La Torre de Sande y el Palacio de los Paredes-Saavedra

Comprometidos con la ciudad de Cáceres, José y Toño (este último, recientemente reconocido con el Grand Prix de l’Art de la Cuisine de la Academia Internacional de Gastronomía), en lugar de relajarse sobre los logros conseguidos tras toda una vida dedicada a recibir a sus clientes, han tomado ahora las riendas del restaurante Torre de Sande, un proyecto perfectamente complementario de Atrio, mucho más informal y accesible, que permite a los cacereños disfrutar de su cocina a diario. Y planean una ampliación del hotel a cargo de los mismos y premiados arquitectos que seguro dará mucho que hablar. 

La construcción que lo alberga es todo un emblema arquitectónico del conjunto monumental cacereño por la imponente torre de piedra que le da nombre y que se encuentra cubierta de parra virgen. La casa señorial del siglo XIV se ha mantenido en esencia, resaltando el jardín y buscando en todo momento darle luminosidad. En lo gastronómico, Toño apuesta aquí por una cocina de corte tradicional muy enfocada en las "brasas con gusto" y en el producto de proximidad. La estrella son los guisos y las carnes al horno y a la parrilla de carbón, y el precio medio es de 50€.

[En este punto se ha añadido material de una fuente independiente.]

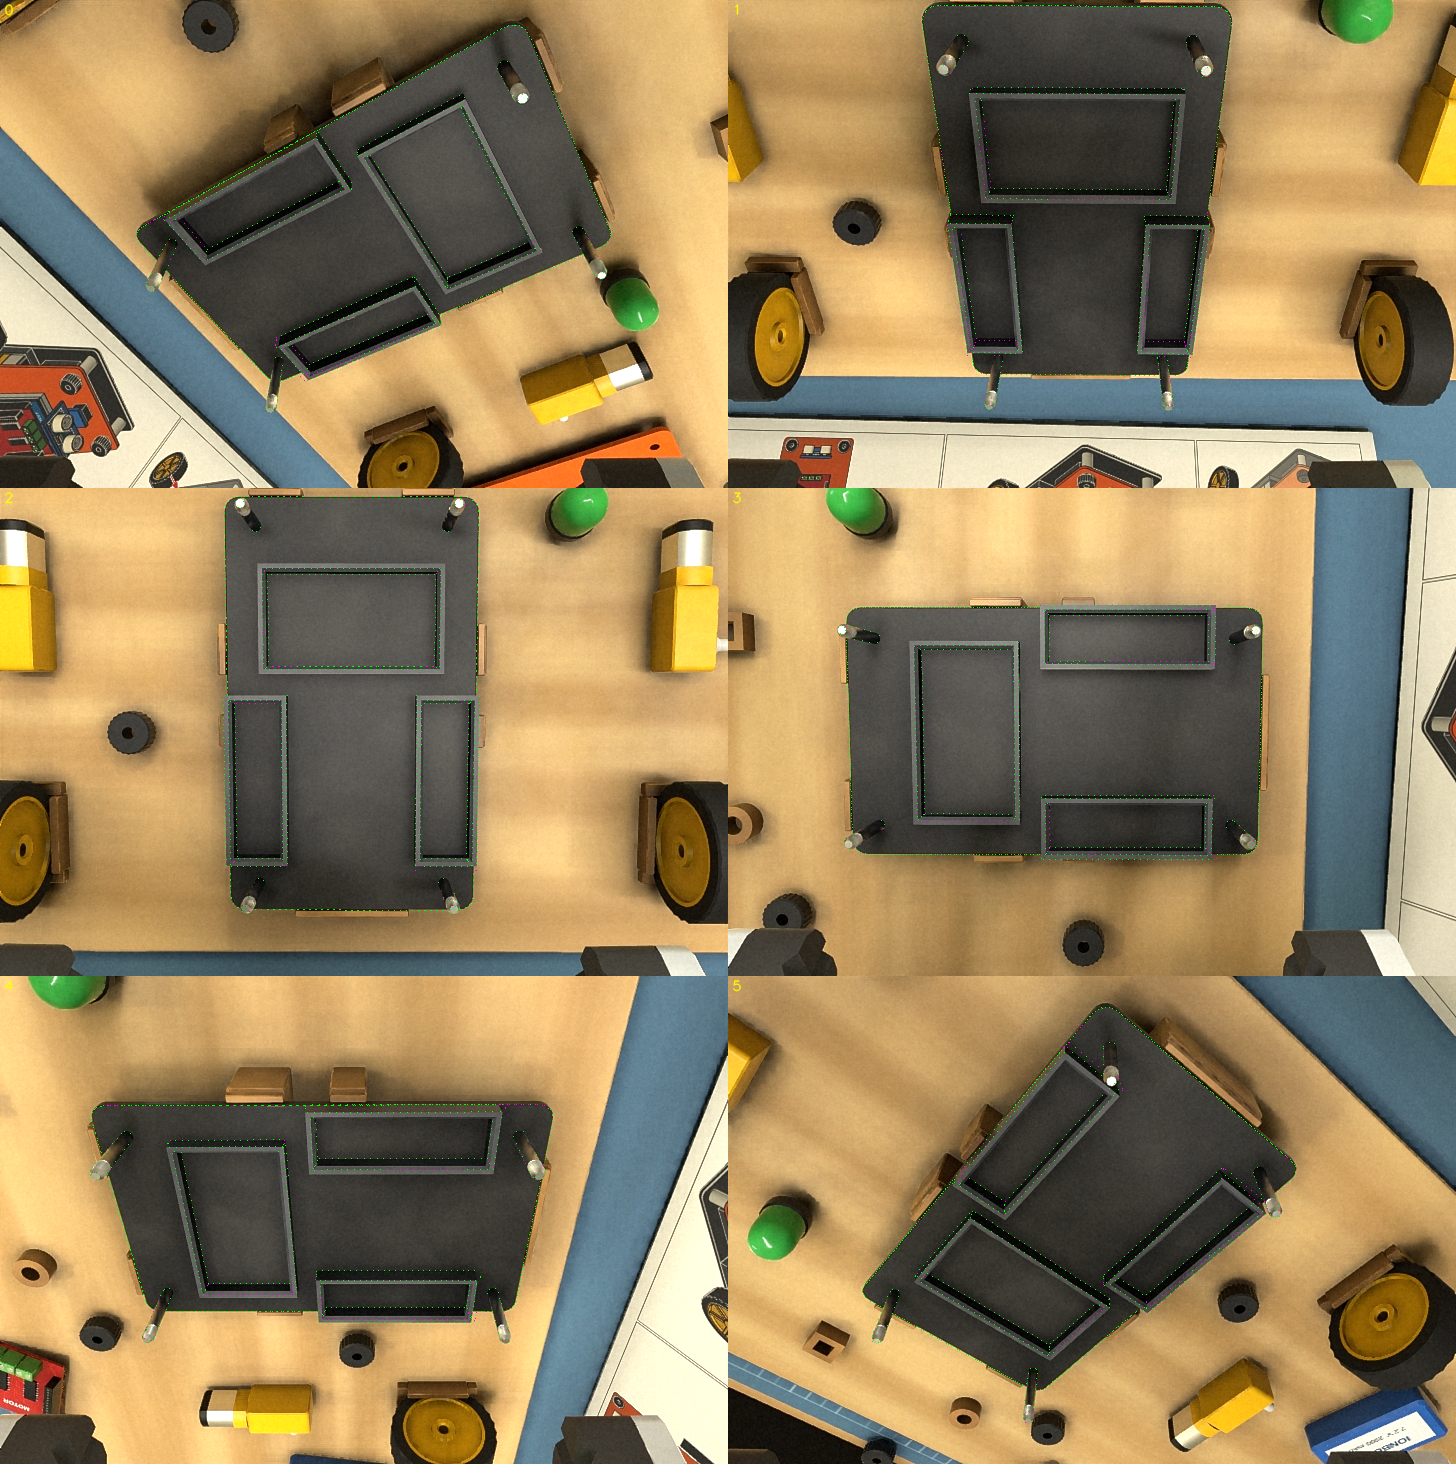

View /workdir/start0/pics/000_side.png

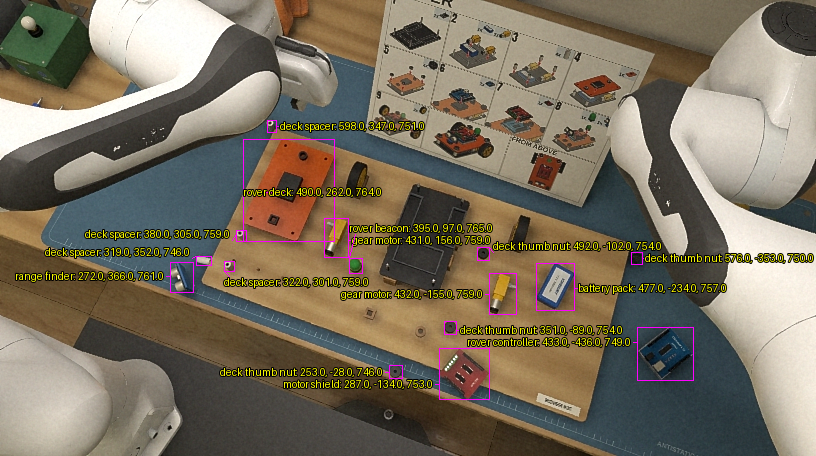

Siete lustros después Atrio Cáceres en su conjunto sigue siendo un espacio de sensaciones y de detalles donde todo, desde la arquitectura, la luz, las habitaciones, los cuadros que coronan cada estancia hasta, por su puesto el servicio, arropa y cautiva a quien lo visita. Y es que “más que recibir, en Atrio acogemos”, asegura su directora Carmina Márquez. El proyecto va a llegar a su culmen con las 11 nuevas suites de puro lujo que tendrán, para empezar, servicio de mayordomo personal. Para ello Toño y José han adquirido la Casa Palacio de los Paredes-Saavedra, ubicada a apenas 20 metros del hotel y construida entre finales del siglo XIV con elementos de estilo mudéjar, gótico y renacentista. Estará lista el año que viene y promete traer más magia a esta milenaria ciudad.